If you miss these details, then you might think June is just another trap rapper from Atlanta. But, June says, "I [rap about] the realities of the Bay Area." The nuanced juxtaposition is particularly apparent in "Glock 40," the second track from Larry, where eerie and grimy snares are paired with orchestral strings. The track is sonically chilling, and June spits about hustling and grinding, smoking weed, and wearing the quintessential hippie shoe: Birkenstocks. Intermixed with his West Coast-leaning subject matter are also tales of money-making schemes and wooing women. On "007," he compares himself to James Bond, rapping that he has "bad hoes like 007."

June continually observes his surroundings and juxtaposes fleeting moments — like riding a bike on a bridge with his girl — with permanent, sometimes unchangeable situations — like the presence of violence in his childhood.

"[I rap about] what's going on out here — what people need to know," he says. "A lot of gangs came from out here, so I just speak about my life in this place that I've been through. I don't really do topics. I just go off the head. That's why I feel like people relate to my music. I might talk about some player shit, I might talk about going to the movies or eating an organic chicken sandwich."

His blasé attitude is his charm, an outlook that is also upheld by his record label The FreeMinded.
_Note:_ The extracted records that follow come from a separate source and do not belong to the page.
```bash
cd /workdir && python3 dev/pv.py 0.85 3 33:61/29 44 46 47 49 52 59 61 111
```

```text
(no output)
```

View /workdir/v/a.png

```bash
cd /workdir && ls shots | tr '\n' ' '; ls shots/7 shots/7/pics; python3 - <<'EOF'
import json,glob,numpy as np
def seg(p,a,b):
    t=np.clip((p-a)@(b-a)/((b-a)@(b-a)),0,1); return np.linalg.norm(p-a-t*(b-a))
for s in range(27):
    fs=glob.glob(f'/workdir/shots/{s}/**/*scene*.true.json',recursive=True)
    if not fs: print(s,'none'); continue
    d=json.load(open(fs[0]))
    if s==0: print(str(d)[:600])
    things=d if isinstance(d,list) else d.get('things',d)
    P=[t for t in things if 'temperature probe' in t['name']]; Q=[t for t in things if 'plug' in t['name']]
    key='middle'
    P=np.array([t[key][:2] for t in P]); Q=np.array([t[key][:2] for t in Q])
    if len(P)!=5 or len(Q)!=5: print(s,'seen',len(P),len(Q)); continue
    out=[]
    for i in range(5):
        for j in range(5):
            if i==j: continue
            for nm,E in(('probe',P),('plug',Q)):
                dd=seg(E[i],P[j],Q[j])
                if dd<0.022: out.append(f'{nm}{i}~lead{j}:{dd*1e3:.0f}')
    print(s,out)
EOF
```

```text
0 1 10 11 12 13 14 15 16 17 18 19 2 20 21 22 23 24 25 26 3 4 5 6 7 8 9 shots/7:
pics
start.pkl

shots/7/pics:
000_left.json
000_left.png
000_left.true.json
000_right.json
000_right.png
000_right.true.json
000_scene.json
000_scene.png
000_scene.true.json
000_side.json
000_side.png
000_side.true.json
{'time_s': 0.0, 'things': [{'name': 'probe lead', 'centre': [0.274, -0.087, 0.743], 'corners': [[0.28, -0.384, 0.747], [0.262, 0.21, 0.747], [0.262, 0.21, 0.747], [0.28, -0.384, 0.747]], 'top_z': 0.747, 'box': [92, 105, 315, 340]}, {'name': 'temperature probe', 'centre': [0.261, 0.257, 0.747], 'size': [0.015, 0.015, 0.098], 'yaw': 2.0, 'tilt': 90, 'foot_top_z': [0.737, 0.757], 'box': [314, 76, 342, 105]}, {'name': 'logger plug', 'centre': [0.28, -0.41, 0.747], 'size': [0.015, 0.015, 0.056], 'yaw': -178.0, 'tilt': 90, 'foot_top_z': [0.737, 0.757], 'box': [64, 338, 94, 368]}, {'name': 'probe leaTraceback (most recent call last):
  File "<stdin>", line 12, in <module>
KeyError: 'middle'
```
Started five years ago by his group of friends, The FreeMinded is now a burgeoning arts and music collective that embraces a no-fucks-given lifestyle, where anything is accepted. At the moment, as a label, its main focus is June, but in the past, the crew has thrown shows, released music, and created music videos.

"People [are] scared to drop music because they feel like it's not on Future level, it's not up there," June says. "Everybody feel they gotta do something because they're too worried about what the next person feels. And that's holding everybody back. But The FreeMinded is a group of individuals who don't mind being themselves."

The fresh fruits and vegetables-eating, Whole Foods-shopping rapper adds, "And tell them to stay healthy on a punk bitch!"